Conduct tests in individual markets, but ensure those tests apply to areas that are translatable. Split test creative for “Coffee beans” rather than (overpriced) “Nitro brew”. This will help you roll-out improvements as quickly as possible. This is the most effective way of realising efficiencies within your global performance marketing beyond translating campaigns.

Make your owned and earned activity either local or global

It’s almost impossible to scale owned and earned activity from a specific market, globally. Owned and earned activity, such as Content marketing, needs a hook to engage our audience, and you can’t expect this hook to work for everyone, everywhere. Ensure owned and earned activity is designed to either be local or global, not both. If it’s local, keep doing what you’ve always done, but create playbooks for other markets to replicate their own versions. For global, create campaigns that hook into those directly translatable areas, whilst keeping them engaging and not generic. For example, should #SaveTheFlatWhite have been, #SaveMyMorningCoffee? Perhaps. However, that’s probably proof of how trying to turn a local campaign to a global campaign, can make it inherently duller.

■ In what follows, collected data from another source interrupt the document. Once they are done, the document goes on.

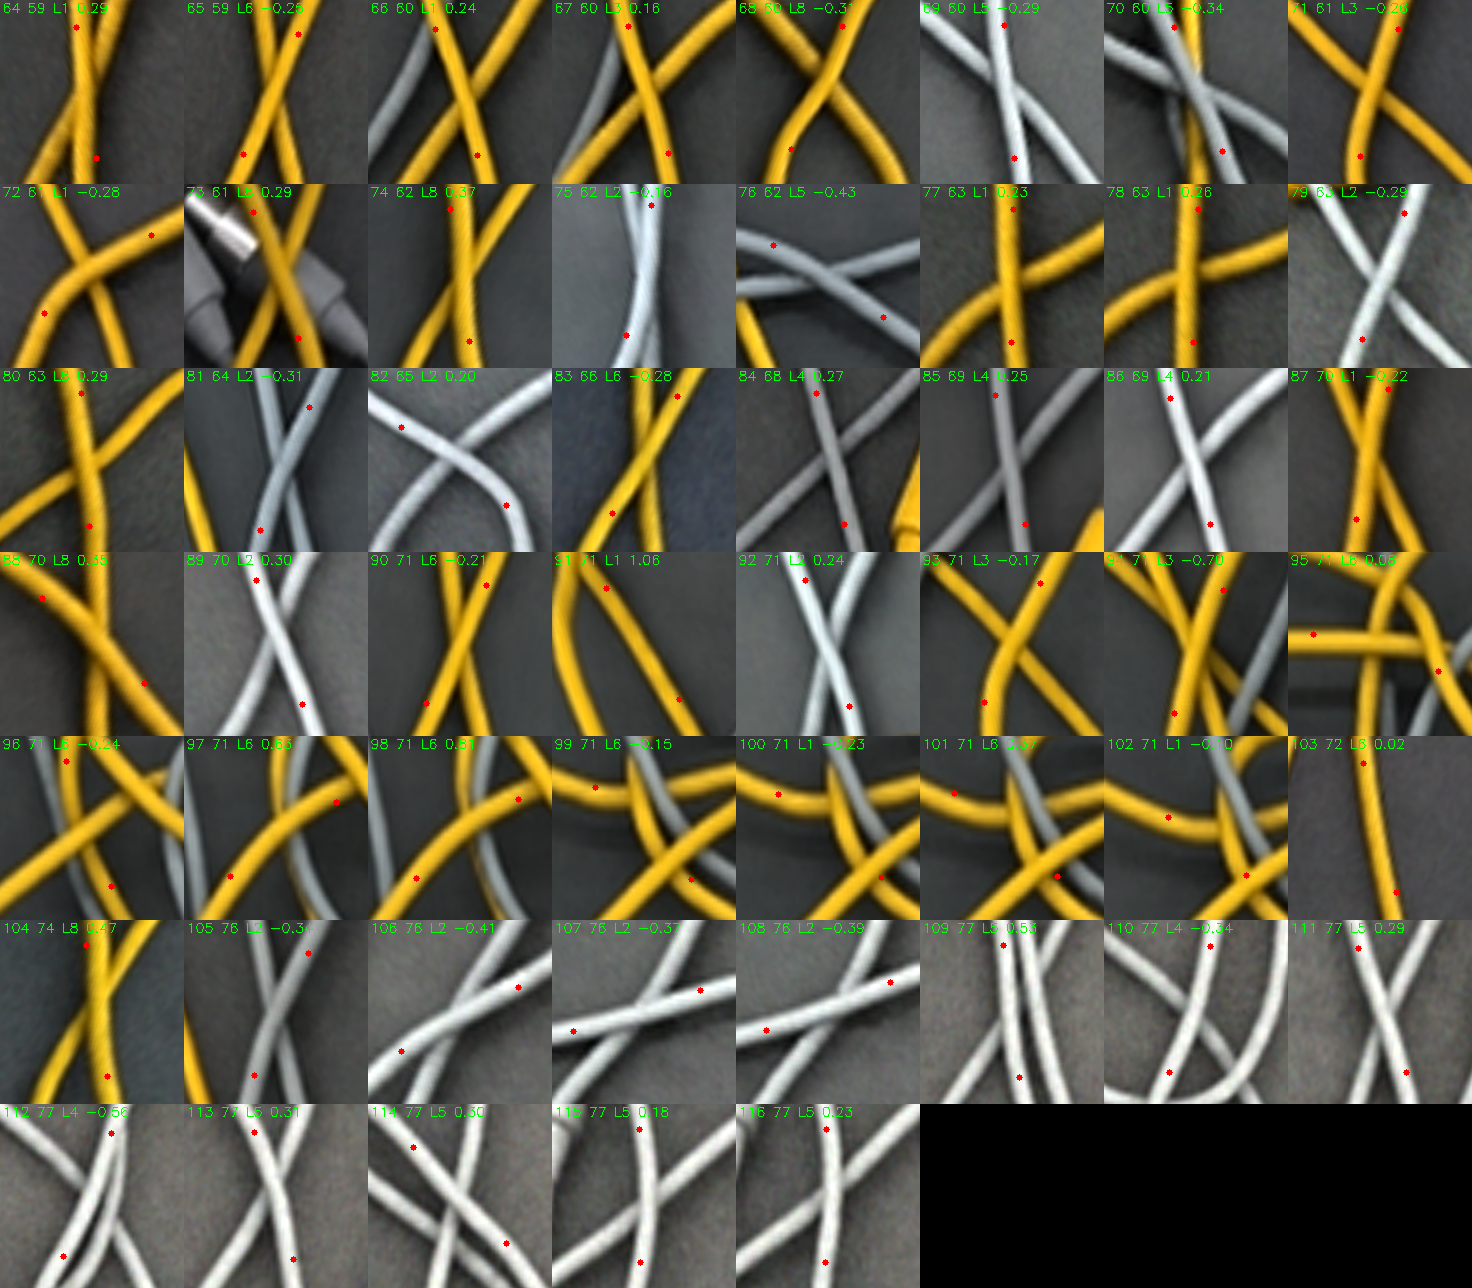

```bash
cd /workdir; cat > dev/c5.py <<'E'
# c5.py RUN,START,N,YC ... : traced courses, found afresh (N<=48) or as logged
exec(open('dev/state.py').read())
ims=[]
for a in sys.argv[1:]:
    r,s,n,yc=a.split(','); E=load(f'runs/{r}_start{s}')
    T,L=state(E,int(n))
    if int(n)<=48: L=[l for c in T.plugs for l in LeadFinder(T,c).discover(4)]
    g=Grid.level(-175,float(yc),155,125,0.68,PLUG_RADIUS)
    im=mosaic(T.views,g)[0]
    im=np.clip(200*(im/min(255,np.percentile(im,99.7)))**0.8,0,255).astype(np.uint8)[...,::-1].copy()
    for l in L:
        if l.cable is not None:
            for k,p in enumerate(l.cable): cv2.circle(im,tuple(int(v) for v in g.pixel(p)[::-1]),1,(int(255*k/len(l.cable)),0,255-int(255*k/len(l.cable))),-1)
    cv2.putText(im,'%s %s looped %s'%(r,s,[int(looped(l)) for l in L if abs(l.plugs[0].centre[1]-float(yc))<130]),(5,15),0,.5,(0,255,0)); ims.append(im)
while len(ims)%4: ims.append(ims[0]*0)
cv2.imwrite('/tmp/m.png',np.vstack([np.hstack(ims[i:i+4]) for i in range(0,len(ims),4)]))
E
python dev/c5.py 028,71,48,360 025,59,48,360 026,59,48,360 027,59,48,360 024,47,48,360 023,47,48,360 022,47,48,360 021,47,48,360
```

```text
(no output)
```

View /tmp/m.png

So, does the concept of “one business scaled globally” also apply to performance marketing? Yes and no. There will be core areas that apply everywhere. But regional nuances mean, there will be a significant amount of work, both in understanding how markets vary and in creating campaigns to meet each market’s local requirements. However, by going through this process you will have an infinitely better understanding of how your business aligns to local market audiences, which is a great place to be.